Le rapport recommande un investissement de 4,5 milliards de dollars en 2017-2018 ou 43,8 milliards sur une période de 10 ans, ce qui représenterait une augmentation annuelle de 1,8 milliards de dollars comparativement à ce que le gouvernement fédéral prévoit de dépenser pour les logements abordables en 2017-2018. Cela ne représente que 50 $ additionnels par Canadien par an, ou moins d’un dollar par semaine, pour prévenir et mettre fin à l’itinérance au Canada. Il est important de souligner qu’actuellement, l’itinérance coûte au-delà de 7 milliards de dollars par an à l’économie canadienne.

« C’est formidable de savoir que le Canada ré-adopte une Stratégie nationale sur le logement, soutient Stephen Gaetz. Il s’agit d’une occasion de corriger plus de 25 années de financement inadéquat qui ont mené à notre crise actuelle de logements abordables. C’est aussi une occasion d’éliminer l’itinérance au Canada une fois pour toute. »

« Nous devons agir sans attendre, car pour certaines personnes, ne pas avoir un logement peut être une question de vie ou de mort u2212 soit les personnes qui vivent l’itinérance ou celles qui sont à risque d’itinérance », s’inquiète Tim Richter, le président de l’Alliance canadienne pour mettre fin à l’itinérance.

Le fondateur du programme Housing First (Logement d’abord) et psychologue gréco-canado-américain Sam Tsemberis, en entrevue à L’Actualité, croit pour sa part qu’il faut s’attarder au problème de l’itinérance car il croise de toute évidence celui de la maladie mentale. « Fournir un appartement à un itinérant ayant une maladie mentale ou une dépendance et lui assurer un suivi médical et social à domicile coûte moins cher à la société que de l’hospitaliser ou de le mettre en prison », assure-t-il.

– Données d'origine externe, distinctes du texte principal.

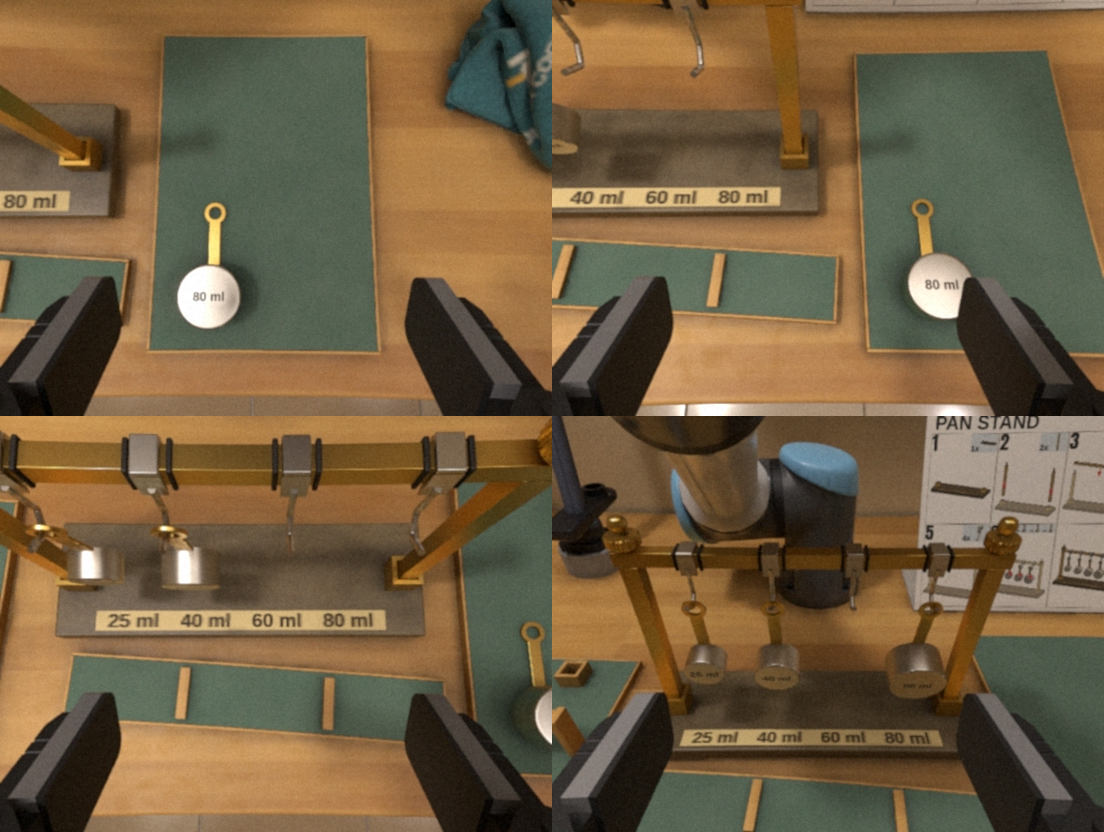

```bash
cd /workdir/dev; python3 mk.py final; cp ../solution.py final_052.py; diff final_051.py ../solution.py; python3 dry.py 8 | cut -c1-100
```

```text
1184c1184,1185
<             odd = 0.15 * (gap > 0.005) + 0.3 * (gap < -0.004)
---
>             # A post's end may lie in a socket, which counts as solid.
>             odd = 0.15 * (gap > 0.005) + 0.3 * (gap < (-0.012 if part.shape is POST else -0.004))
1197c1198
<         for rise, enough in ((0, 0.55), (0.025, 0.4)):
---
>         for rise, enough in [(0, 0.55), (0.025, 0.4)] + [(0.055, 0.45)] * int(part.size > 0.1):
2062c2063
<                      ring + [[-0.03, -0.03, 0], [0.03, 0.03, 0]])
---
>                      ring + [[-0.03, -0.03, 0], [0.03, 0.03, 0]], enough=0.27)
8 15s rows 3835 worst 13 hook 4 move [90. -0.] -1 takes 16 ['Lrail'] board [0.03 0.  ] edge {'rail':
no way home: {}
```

Les chiffres de l’itinérance au Canada

35 000 Canadiens sont sans abri durant toute une nuit et 235 000 Canadiens vivent l’itinérance à un moment donné chaque année.

100 000. Au cours des 20 dernières années, la population du Canada a augmenté de plus de 30 %, mais le financement fédéral dans les logements abordables a baissé de plus de 46 %. Cela signifie qu’au moins 100 000 logements abordables n’ont pas été construits.

1,5 M. Aujourd’hui, 1,5 million de ménages canadiens éprouvent un besoin impérieux en matière de logement, et plus de la moitié de ces ménages éprouvent un grand besoin en matière de logement extrême (vivant dans la pauvreté et dépensant plus de 50 % de leur revenu au logement).

Refuges. Au cours des dix dernières années, il y a eu une diminution constante du nombre de Canadiens qui utilisent les refuges.

20 000. D’ailleurs, 2014 comptait une réduction de près de 20 000 utilisateurs des refuges d’urgence par rapport à 2005. Bien qu’il y ait moins d’utilisateurs des refuges, ceux qui les utilisent restent plus longtemps.

10%. Le taux national d’occupation des refuges (qui dénote à quel point ils sont remplis) a augmenté de plus de 10 % entre 2005 et 2014.

10 jours. La plupart des séjours dans les refuges sont courts pour les jeunes et les adultes y demeurent pendant une moyenne de 10 jours. Par contre, pour les personnes âgées (50 ans et plus), la moyenne du séjour est deux fois plus longue.